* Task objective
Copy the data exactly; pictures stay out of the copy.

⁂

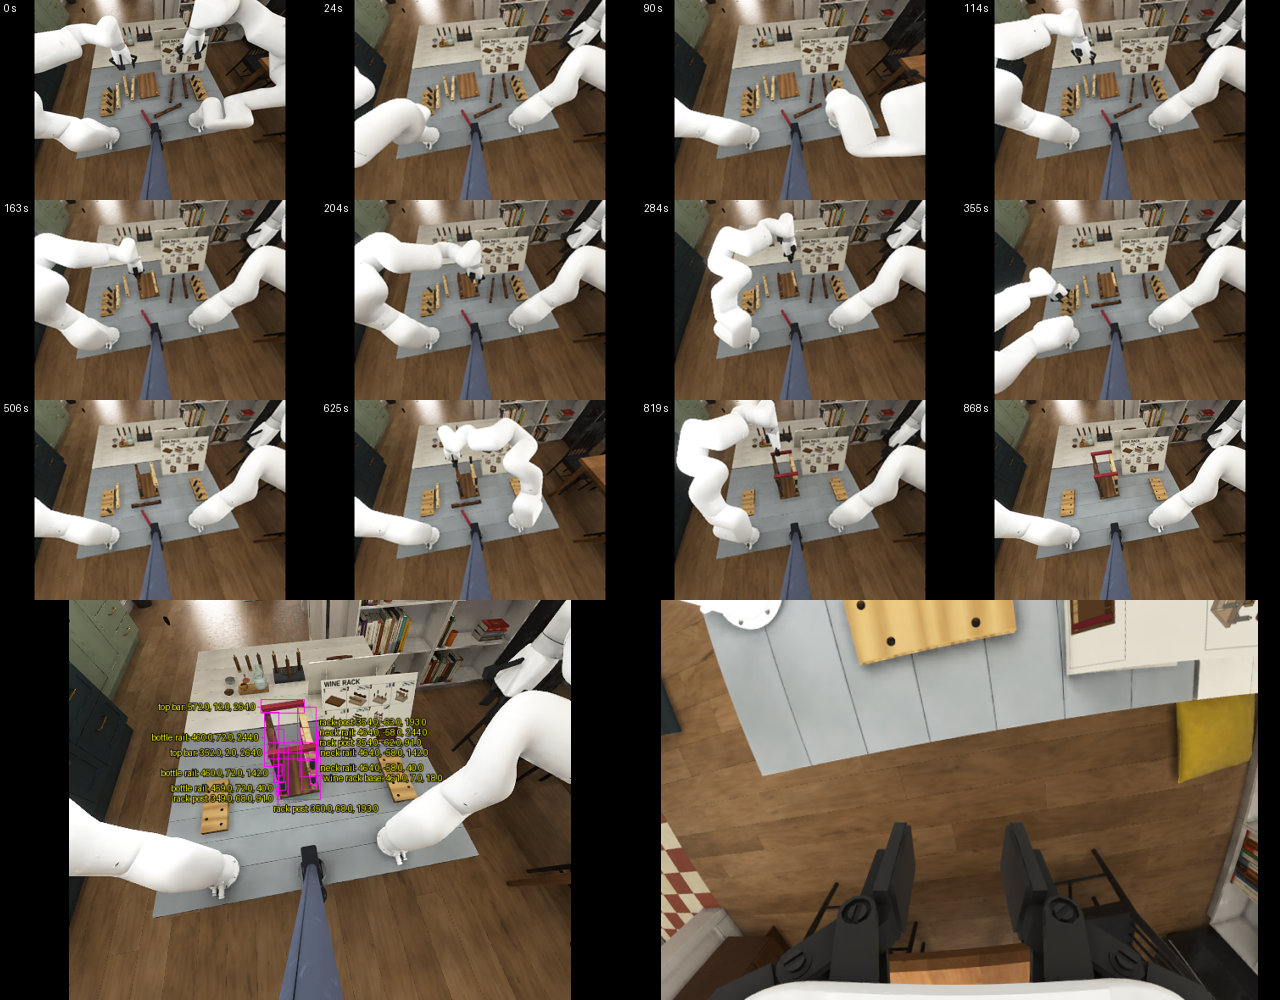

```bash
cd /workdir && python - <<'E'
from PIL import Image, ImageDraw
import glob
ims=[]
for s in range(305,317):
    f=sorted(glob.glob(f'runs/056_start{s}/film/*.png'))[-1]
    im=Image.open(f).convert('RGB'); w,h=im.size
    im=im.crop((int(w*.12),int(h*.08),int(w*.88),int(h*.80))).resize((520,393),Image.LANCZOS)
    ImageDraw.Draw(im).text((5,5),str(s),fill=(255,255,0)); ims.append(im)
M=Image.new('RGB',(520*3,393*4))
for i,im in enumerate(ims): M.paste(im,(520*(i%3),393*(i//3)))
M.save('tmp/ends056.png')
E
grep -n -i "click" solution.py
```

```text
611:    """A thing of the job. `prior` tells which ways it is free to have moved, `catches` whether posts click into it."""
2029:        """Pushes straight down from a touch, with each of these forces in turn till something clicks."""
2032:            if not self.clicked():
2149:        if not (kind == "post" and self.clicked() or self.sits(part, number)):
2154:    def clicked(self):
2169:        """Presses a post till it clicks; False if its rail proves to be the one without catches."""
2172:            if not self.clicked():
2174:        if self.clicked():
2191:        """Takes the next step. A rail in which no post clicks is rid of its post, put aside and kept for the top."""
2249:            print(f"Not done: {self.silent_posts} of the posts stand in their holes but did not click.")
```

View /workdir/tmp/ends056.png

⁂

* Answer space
```bash
cd /workdir && python - <<'E'
from PIL import Image, ImageDraw
import glob
ims=[]
for s in range(305,317):
    f=sorted(glob.glob(f'runs/056_start{s}/film/*.png'))[-1]
    im=Image.open(f).convert('RGB'); w,h=im.size
    im=im.crop((int(w*.12),int(h*.08),int(w*.88),int(h*.80))).resize((520,393),Image.LANCZOS)
    ImageDraw.Draw(im).text((5,5),str(s),fill=(255,255,0)); ims.append(im)
M=Image.new('RGB',(520*3,393*4))
for i,im in enumerate(ims): M.paste(im,(520*(i%3),393*(i//3)))
M.save('tmp/ends056.png')
E
grep -n -i "click" solution.py
```

```text
611:    """A thing of the job. `prior` tells which ways it is free to have moved, `catches` whether posts click into it."""
2029:        """Pushes straight down from a touch, with each of these forces in turn till something clicks."""
2032:            if not self.clicked():
2149:        if not (kind == "post" and self.clicked() or self.sits(part, number)):
2154:    def clicked(self):
2169:        """Presses a post till it clicks; False if its rail proves to be the one without catches."""
2172:            if not self.clicked():
2174:        if self.clicked():
2191:        """Takes the next step. A rail in which no post clicks is rid of its post, put aside and kept for the top."""
2249:            print(f"Not done: {self.silent_posts} of the posts stand in their holes but did not click.")
```

View /workdir/tmp/ends056.png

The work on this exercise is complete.